The man who mended the boats would come. He would know what to do. He
would help her. She would keep as calm as she could until he got there.
But surely--surely--Ann wouldn't go away and leave her without a word!
Ann couldn't be so cruel as to let her worry like that. Why of
course--Ann had left a note for her.
So she looked for the note--tossed everything in the room topsy-turvey.
Even looked in the closet.
Again she heard Nora in the hall. "Nora," she said, and Katie's face
was white and pleading, "didn't Miss Ann say anything about leaving
me a note?"
"Why yes, Miss Kate--yes--sure she did. I was so upset about them
champagne glasses--"
"Well, where is it? Oh, hurry, Nora. Tell me."
"Why it's in the desk, Miss Kate. She said you was to look in the desk."

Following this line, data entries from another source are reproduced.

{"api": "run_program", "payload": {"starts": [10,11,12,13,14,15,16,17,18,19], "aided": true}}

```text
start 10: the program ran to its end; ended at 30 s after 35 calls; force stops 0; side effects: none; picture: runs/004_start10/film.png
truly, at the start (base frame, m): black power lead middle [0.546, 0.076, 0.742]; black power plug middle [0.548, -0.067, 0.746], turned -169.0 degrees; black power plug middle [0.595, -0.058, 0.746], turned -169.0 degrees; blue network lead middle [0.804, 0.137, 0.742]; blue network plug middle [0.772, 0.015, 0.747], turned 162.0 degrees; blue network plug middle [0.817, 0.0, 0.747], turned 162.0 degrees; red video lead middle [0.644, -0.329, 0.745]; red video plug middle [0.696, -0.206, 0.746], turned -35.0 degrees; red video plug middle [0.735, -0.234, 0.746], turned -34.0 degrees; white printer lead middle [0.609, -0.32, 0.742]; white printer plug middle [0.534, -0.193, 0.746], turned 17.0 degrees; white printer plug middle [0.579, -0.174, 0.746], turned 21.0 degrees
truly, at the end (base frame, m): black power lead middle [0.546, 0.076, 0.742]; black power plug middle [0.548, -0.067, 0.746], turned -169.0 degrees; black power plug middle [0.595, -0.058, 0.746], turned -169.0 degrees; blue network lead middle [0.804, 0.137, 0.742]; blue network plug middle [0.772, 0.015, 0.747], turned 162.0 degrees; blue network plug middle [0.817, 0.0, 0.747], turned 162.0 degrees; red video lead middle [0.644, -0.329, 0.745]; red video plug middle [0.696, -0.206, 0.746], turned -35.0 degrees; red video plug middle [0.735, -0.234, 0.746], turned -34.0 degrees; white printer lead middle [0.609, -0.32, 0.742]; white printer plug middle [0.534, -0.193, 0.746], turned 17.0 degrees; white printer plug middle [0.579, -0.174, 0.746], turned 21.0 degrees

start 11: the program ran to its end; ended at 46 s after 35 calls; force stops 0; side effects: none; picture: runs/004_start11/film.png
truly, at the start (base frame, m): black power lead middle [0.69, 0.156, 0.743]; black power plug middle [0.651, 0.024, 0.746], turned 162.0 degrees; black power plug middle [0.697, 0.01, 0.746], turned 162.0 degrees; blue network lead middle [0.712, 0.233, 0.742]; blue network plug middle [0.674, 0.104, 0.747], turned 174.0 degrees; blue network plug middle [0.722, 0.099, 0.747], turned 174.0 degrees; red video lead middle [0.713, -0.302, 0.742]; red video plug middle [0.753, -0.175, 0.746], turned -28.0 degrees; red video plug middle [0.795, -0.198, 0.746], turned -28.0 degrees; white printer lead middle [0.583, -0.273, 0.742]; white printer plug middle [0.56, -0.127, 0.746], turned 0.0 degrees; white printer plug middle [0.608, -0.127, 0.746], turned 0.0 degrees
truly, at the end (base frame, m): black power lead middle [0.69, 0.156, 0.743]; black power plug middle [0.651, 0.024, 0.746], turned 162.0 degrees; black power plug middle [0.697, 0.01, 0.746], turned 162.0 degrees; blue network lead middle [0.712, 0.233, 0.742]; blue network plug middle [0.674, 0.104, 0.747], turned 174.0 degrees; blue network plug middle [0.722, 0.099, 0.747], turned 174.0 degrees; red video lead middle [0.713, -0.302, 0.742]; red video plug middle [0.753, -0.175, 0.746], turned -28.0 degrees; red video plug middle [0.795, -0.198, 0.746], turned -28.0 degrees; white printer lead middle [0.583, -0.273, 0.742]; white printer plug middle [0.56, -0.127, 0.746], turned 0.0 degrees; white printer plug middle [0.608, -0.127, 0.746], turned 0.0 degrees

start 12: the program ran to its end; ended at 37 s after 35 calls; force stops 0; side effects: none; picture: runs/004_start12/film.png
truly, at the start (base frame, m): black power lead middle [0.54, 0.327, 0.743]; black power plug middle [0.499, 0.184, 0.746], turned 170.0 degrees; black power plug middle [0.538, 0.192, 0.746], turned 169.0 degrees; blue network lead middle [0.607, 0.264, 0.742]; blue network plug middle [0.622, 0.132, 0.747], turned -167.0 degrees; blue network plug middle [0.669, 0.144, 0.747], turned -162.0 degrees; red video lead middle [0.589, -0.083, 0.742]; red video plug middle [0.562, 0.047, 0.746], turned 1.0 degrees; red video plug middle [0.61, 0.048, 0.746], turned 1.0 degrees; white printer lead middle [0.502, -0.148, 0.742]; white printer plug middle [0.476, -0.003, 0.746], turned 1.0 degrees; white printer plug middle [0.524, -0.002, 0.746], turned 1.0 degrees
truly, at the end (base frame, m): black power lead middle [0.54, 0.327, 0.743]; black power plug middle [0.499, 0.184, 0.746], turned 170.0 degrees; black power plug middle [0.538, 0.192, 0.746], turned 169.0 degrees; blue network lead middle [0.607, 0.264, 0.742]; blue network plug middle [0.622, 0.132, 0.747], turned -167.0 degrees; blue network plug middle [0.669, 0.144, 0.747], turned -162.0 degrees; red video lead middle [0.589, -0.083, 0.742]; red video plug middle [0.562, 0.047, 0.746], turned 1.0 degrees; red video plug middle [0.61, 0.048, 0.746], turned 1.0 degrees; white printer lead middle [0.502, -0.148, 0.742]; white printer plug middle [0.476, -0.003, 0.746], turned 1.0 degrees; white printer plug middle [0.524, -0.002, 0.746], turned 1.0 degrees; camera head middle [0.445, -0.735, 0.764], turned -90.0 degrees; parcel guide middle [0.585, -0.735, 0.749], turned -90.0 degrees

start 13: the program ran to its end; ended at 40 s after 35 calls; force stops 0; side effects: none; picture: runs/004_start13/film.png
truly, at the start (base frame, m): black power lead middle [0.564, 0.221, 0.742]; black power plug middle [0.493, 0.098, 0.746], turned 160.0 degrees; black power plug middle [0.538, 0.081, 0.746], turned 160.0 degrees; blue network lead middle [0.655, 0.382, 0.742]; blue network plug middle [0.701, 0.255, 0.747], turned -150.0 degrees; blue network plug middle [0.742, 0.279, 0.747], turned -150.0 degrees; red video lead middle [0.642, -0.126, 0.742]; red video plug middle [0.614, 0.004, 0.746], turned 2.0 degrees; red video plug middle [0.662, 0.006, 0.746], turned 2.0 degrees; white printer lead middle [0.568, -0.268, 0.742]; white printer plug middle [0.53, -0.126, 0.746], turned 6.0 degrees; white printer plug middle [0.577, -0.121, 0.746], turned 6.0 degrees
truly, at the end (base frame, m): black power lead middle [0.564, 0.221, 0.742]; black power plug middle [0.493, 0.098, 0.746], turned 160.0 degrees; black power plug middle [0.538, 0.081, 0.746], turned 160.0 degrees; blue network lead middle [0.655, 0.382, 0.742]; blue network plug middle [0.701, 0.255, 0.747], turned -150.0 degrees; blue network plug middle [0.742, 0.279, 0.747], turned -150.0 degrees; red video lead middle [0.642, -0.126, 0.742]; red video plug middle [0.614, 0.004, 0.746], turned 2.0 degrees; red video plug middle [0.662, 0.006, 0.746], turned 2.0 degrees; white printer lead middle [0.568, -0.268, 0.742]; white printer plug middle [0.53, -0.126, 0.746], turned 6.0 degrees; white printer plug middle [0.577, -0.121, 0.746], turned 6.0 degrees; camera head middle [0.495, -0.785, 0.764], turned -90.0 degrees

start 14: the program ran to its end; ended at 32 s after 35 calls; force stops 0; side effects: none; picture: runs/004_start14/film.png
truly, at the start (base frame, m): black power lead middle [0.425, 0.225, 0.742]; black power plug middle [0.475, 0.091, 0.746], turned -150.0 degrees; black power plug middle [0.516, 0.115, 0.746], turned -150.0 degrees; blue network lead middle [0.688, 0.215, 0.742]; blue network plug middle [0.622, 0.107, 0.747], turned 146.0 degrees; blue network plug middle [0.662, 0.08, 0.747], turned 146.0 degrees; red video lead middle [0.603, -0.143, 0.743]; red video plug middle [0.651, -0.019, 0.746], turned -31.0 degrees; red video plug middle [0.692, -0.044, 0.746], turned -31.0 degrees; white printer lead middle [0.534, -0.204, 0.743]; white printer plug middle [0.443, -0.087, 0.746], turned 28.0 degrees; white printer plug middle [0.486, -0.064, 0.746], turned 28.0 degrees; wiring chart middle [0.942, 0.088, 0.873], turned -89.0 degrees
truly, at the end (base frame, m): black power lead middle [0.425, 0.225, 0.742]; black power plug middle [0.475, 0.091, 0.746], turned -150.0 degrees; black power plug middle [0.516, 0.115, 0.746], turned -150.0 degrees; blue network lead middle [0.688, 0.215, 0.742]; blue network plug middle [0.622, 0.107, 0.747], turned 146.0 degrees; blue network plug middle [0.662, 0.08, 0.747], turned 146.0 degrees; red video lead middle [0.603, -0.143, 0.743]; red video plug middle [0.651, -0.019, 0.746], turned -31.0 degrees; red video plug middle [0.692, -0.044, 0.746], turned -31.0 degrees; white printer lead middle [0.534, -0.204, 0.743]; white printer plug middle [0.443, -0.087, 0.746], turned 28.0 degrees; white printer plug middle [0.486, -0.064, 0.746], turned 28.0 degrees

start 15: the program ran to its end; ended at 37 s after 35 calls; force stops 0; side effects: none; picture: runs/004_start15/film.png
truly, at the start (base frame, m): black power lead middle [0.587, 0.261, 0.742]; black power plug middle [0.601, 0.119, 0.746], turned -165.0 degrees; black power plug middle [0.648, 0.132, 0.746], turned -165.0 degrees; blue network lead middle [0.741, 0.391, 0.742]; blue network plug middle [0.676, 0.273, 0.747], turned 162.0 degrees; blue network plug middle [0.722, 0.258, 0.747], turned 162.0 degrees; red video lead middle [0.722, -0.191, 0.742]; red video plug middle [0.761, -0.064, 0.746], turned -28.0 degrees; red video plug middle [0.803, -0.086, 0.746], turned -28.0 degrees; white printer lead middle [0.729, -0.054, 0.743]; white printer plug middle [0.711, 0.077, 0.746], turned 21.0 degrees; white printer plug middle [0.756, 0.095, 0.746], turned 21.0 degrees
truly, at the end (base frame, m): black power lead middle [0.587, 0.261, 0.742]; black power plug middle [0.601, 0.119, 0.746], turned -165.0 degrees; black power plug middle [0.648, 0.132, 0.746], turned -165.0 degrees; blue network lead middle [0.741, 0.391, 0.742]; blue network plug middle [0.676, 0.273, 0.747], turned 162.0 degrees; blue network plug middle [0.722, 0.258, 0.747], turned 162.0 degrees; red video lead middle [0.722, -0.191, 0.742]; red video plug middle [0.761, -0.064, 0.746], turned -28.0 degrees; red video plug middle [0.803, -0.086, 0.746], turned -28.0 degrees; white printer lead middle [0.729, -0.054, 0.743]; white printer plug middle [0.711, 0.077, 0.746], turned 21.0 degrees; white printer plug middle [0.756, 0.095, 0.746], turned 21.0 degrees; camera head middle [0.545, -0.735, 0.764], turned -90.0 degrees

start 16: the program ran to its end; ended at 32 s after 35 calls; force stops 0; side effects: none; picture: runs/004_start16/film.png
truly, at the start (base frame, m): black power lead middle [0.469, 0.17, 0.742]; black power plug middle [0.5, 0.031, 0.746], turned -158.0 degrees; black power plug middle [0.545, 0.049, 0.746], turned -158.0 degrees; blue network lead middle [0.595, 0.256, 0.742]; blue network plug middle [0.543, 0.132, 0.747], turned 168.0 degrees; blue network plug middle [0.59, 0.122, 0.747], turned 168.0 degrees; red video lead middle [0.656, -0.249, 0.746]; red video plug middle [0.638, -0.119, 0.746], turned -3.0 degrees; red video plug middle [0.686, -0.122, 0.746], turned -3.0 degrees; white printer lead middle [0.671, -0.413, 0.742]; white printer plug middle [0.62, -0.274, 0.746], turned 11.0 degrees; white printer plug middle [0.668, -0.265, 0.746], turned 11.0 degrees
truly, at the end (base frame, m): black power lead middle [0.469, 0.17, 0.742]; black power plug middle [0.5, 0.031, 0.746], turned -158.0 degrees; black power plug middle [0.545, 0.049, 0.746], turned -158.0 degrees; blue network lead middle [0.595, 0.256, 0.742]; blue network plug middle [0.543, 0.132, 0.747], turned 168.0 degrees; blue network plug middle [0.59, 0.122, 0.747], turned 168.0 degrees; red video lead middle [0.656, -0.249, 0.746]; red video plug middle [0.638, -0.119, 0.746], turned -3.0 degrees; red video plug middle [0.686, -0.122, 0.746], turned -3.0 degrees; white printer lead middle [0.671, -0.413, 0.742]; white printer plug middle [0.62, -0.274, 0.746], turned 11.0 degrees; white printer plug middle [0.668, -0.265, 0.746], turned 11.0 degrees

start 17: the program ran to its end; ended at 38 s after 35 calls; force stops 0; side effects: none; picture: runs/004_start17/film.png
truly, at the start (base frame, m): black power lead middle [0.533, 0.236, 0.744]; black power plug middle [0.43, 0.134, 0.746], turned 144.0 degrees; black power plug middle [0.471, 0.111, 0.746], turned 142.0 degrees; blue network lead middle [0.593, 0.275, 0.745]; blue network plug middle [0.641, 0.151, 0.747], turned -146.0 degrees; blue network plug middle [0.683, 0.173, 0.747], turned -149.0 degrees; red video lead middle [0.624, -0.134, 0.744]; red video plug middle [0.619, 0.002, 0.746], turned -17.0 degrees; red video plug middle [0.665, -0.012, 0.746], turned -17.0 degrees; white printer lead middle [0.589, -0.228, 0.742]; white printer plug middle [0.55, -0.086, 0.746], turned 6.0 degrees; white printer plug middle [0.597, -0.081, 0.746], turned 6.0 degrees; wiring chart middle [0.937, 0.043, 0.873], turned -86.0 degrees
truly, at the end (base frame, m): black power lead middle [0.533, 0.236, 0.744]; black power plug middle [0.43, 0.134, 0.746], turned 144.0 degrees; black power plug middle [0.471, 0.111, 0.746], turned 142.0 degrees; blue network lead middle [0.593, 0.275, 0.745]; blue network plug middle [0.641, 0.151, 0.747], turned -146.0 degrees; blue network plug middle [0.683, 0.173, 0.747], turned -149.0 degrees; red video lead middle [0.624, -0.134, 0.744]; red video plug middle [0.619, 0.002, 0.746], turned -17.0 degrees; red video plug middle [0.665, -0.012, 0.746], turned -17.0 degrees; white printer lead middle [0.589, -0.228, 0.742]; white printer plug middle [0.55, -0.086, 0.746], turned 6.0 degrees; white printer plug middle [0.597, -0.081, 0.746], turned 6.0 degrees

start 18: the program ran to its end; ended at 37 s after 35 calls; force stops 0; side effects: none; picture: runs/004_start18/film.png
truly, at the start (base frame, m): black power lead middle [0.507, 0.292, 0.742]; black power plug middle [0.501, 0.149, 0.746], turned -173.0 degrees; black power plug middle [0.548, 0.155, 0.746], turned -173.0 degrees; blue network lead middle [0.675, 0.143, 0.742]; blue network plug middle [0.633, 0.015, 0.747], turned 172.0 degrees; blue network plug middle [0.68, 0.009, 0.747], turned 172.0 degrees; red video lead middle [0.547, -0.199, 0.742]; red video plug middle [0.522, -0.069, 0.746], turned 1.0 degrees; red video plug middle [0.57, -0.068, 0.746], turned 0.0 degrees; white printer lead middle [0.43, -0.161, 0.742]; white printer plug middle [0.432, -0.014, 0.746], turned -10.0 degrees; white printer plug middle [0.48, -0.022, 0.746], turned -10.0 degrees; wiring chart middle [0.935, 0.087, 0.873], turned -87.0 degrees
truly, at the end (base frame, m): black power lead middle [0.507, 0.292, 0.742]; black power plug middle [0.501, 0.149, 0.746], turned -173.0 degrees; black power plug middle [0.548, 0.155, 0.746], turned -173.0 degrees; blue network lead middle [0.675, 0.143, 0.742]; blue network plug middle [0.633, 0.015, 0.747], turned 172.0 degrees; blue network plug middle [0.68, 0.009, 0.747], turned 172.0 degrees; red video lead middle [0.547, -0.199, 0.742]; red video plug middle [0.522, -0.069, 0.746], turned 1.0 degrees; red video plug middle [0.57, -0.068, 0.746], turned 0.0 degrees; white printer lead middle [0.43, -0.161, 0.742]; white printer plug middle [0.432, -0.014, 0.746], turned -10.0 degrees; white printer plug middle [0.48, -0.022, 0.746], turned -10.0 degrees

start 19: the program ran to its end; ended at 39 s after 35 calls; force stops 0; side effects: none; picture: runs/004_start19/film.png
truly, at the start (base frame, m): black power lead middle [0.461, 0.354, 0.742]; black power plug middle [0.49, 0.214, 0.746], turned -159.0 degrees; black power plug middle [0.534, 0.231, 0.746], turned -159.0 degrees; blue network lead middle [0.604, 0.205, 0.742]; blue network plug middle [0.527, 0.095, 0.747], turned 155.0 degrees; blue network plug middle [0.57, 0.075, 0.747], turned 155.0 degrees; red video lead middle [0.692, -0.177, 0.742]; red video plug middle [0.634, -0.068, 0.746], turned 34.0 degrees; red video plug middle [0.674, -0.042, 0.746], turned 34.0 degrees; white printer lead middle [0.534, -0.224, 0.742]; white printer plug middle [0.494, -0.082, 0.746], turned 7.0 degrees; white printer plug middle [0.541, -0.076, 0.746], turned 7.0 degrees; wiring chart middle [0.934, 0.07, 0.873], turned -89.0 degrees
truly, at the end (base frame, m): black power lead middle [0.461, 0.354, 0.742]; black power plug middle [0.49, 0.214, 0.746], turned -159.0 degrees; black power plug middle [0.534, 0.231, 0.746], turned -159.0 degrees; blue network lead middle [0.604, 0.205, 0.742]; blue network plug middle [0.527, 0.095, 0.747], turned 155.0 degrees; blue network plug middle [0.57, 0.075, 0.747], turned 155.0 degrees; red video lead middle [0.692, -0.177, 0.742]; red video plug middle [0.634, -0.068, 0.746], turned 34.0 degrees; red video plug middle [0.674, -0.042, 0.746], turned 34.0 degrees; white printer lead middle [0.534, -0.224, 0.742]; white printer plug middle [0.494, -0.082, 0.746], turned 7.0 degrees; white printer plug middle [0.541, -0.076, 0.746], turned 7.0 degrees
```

She ran to it with a sob. "Nora, how could you let me--"
Nora was saying again that she was so worried about the champagne
glasses--
The desk, of course, would be the last place one would think of looking
for a note!
She found, and with trembling fingers smoothed out the note; it had been
crumpled rather than folded. It was brief, and so written she could
scarcely read it.
"You see, Katie, you _can't_--you simply _can't_. So I'm going. When you
come back, you won't want me to. That's why I've got to go now. I'd tell
you--only I don't know. I'll get a train--just any train. I can't write.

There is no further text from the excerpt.